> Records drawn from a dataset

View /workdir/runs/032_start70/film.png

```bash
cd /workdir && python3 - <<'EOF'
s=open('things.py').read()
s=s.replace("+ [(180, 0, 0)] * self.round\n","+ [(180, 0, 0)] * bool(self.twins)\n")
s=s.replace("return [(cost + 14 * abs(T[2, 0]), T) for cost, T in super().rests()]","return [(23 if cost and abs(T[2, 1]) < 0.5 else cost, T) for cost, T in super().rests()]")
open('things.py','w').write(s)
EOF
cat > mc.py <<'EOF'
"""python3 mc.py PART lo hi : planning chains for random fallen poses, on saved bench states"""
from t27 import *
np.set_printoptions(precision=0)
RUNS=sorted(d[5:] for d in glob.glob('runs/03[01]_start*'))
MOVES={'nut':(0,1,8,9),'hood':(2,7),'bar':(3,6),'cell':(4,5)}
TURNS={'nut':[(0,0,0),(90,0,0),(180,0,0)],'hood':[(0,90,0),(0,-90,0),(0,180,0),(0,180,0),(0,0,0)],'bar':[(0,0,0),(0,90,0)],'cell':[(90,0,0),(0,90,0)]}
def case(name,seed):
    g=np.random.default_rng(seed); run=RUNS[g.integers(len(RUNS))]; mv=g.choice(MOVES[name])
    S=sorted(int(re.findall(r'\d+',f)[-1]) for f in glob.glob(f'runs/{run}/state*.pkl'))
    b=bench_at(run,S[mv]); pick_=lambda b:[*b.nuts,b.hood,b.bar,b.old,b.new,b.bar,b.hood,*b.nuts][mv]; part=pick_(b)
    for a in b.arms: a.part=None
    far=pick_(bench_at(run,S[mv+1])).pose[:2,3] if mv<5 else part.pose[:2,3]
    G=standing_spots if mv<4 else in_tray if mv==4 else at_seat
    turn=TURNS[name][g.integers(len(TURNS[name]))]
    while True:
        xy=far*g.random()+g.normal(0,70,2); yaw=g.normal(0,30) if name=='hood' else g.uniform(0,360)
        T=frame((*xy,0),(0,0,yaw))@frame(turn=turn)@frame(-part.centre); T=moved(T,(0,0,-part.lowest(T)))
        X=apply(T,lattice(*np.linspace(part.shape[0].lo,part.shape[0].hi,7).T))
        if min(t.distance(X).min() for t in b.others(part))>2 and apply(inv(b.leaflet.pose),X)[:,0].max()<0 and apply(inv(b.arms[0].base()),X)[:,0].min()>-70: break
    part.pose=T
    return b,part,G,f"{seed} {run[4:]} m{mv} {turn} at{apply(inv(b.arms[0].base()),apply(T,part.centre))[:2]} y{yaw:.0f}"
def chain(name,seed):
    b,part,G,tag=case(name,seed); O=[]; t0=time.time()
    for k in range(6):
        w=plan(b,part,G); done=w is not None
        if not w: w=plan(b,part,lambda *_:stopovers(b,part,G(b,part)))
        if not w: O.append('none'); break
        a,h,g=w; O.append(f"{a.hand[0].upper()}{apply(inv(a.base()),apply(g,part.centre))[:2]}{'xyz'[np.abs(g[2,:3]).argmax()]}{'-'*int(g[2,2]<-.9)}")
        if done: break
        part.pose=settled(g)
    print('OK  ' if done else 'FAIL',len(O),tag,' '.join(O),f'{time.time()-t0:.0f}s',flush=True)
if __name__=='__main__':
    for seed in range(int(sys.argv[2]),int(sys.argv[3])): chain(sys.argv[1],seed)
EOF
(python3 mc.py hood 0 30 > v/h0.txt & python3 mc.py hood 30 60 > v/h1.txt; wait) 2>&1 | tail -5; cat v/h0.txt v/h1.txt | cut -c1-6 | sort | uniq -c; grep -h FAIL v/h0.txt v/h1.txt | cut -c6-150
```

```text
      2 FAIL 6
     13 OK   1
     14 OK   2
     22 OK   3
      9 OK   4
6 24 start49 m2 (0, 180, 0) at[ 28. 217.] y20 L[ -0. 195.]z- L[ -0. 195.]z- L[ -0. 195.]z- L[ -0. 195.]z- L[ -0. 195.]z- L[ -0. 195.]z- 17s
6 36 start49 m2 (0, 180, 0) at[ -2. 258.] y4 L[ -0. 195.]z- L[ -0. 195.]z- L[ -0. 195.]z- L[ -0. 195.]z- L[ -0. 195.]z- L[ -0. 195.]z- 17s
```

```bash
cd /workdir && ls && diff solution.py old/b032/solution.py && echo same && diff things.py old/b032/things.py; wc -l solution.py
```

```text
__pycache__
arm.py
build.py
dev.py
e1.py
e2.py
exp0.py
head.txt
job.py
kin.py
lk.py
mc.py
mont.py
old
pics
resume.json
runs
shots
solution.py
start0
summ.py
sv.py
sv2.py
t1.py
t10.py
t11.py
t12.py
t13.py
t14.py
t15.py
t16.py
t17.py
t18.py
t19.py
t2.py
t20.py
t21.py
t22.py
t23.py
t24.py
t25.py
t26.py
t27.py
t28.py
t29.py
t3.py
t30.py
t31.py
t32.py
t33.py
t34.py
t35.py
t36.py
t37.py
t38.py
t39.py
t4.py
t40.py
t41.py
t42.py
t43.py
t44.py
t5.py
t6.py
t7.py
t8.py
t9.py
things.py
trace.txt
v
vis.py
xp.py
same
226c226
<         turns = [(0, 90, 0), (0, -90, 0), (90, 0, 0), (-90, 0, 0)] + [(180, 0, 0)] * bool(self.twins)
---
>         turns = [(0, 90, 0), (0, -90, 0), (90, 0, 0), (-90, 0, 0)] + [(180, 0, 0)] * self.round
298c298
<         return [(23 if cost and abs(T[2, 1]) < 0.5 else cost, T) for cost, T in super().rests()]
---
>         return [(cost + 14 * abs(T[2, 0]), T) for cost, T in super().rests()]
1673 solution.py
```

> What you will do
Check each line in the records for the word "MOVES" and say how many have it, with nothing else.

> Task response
2